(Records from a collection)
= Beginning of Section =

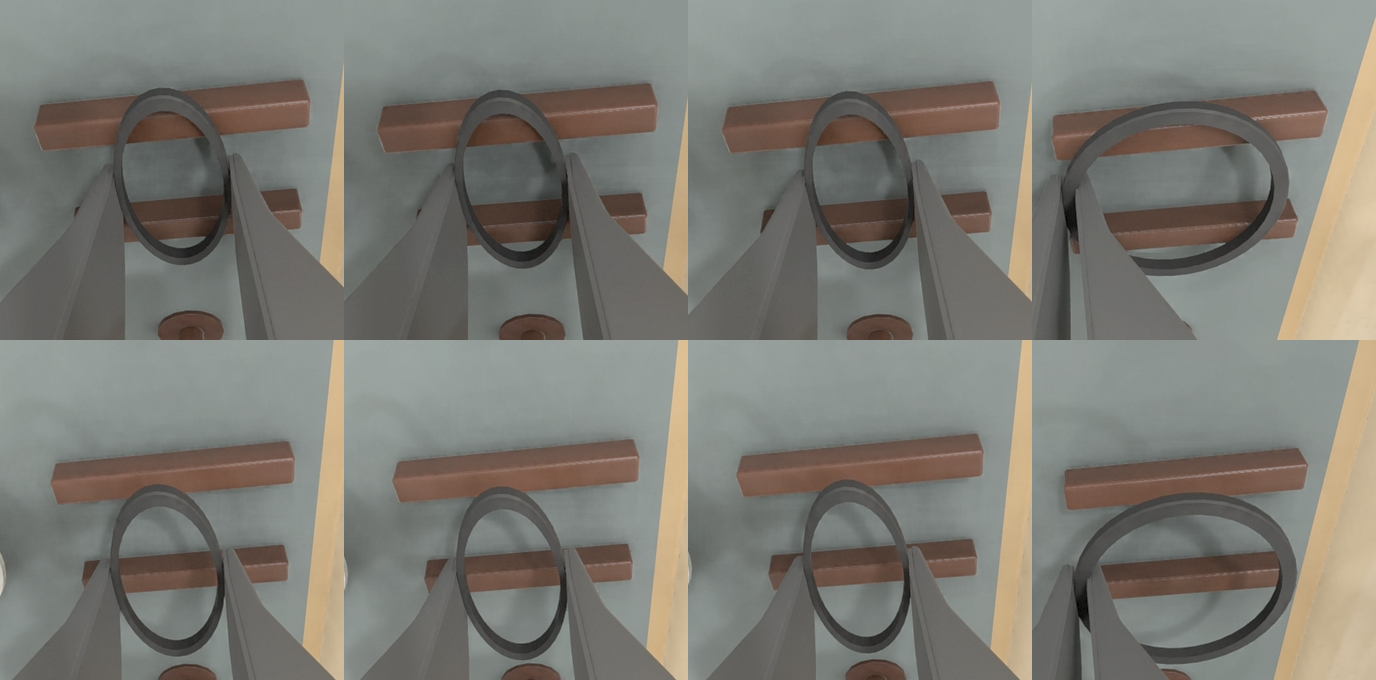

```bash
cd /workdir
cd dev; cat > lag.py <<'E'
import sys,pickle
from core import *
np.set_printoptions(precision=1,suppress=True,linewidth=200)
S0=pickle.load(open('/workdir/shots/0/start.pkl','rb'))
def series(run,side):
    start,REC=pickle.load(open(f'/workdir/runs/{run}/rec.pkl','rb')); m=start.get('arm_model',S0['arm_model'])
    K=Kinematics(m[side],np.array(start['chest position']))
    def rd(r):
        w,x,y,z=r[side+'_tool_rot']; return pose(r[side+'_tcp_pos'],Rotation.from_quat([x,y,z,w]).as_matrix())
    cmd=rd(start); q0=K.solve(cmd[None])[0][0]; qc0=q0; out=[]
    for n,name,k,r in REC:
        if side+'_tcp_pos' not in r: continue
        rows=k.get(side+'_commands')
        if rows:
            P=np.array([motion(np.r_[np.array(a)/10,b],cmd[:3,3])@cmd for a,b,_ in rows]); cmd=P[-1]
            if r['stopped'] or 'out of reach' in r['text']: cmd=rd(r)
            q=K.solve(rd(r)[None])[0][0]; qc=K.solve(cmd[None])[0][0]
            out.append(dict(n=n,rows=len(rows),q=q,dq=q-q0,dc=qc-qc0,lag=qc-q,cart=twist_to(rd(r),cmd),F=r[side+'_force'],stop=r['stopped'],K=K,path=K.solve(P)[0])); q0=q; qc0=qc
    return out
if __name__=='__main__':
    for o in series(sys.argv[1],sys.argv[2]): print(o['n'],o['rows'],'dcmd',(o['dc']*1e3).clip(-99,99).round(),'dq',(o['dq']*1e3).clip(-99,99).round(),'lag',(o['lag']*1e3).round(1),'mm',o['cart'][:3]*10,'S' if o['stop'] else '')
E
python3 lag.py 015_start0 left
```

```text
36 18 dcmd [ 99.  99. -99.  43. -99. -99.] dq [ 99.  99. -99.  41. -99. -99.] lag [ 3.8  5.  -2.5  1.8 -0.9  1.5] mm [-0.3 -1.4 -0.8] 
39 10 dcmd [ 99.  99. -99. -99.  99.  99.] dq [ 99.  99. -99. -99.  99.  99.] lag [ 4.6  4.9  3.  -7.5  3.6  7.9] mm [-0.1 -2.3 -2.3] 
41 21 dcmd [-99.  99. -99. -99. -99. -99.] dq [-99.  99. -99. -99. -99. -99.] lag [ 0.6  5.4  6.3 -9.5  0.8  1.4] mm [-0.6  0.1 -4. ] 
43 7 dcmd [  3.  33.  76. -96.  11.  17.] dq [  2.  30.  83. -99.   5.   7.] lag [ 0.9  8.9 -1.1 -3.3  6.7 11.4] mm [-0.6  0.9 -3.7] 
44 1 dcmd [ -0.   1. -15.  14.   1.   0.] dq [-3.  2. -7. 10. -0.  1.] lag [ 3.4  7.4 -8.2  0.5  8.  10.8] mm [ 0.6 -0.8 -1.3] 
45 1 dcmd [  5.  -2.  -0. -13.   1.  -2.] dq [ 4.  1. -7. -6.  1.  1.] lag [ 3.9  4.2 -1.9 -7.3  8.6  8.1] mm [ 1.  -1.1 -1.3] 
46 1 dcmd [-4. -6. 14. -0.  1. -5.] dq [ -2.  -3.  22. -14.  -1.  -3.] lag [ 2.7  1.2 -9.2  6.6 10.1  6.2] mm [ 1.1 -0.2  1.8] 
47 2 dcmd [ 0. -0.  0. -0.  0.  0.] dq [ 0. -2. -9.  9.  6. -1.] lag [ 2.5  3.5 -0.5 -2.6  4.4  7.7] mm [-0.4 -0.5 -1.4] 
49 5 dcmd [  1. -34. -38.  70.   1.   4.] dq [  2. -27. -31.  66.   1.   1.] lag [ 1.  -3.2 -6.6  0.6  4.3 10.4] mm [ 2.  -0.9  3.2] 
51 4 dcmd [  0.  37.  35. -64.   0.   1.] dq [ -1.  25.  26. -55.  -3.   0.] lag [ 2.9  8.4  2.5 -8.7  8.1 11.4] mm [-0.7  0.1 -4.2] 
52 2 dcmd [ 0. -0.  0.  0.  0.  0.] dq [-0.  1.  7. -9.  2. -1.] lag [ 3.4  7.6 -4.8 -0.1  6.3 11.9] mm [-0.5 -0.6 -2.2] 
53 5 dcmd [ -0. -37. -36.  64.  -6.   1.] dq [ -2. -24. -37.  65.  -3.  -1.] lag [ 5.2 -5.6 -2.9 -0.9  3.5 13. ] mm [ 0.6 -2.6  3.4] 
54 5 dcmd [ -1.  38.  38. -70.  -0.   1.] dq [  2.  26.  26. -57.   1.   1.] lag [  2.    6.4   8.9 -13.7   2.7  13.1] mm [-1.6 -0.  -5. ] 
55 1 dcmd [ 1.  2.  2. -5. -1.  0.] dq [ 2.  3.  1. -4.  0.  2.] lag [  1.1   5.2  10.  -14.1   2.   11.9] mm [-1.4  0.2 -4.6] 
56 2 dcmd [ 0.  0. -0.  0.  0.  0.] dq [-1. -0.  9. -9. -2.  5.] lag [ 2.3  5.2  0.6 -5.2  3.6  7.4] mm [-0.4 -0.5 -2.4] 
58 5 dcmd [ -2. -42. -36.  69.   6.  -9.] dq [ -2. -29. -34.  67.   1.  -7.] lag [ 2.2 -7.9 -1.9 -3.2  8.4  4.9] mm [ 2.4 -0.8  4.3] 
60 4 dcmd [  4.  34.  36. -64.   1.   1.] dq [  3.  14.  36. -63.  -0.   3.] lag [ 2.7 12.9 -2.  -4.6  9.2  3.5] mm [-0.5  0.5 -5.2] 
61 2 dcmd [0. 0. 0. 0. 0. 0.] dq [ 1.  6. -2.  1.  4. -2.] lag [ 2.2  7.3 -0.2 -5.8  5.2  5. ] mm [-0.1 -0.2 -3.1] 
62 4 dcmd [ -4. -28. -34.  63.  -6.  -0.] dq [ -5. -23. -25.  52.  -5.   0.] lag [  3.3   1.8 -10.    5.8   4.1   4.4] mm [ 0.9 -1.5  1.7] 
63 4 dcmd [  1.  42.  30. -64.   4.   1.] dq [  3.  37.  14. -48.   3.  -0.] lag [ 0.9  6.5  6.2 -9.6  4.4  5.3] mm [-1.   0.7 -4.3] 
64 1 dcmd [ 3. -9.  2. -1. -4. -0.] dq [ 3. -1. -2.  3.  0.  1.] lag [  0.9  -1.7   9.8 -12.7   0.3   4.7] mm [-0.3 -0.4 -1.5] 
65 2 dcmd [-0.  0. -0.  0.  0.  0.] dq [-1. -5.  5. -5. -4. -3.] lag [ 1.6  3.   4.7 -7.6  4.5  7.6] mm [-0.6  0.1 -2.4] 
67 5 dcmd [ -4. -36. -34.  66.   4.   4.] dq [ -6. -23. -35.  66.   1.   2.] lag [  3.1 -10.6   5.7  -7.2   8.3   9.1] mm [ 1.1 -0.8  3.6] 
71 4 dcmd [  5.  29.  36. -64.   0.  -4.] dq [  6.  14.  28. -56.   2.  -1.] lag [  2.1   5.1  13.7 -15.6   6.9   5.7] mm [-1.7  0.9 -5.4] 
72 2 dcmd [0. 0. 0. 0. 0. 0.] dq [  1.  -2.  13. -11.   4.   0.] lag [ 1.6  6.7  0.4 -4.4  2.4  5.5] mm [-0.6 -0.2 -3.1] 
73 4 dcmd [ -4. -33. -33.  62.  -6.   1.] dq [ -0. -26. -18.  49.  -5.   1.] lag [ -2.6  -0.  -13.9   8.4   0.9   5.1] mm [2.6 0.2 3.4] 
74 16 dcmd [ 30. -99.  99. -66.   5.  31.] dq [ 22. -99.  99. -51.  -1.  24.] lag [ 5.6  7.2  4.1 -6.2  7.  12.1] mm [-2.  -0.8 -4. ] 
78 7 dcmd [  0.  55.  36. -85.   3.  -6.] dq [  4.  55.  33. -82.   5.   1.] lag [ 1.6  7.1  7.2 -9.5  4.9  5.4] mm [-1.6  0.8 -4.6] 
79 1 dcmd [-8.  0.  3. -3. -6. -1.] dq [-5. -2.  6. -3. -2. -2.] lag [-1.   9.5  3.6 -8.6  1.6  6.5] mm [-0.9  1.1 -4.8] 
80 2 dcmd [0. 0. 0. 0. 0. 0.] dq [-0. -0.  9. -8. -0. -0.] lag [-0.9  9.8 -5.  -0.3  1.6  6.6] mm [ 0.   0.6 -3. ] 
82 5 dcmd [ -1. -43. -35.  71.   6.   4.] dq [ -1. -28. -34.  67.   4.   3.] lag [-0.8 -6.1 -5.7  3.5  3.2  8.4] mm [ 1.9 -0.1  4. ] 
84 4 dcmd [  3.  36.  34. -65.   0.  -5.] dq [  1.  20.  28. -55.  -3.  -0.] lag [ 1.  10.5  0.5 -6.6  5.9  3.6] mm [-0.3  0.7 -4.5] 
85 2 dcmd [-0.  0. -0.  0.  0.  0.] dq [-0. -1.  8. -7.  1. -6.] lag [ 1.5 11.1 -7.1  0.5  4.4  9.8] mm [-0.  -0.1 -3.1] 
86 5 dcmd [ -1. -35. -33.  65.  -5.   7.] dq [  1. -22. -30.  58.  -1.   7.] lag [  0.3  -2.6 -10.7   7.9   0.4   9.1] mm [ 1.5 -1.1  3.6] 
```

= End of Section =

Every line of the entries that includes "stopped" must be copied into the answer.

            if r['stopped'] or 'out of reach' in r['text']: cmd=rd(r)
            out.append(dict(n=n,rows=len(rows),q=q,dq=q-q0,dc=qc-qc0,lag=qc-q,cart=twist_to(rd(r),cmd),F=r[side+'_force'],stop=r['stopped'],K=K,path=K.solve(P)[0])); q0=q; qc0=qc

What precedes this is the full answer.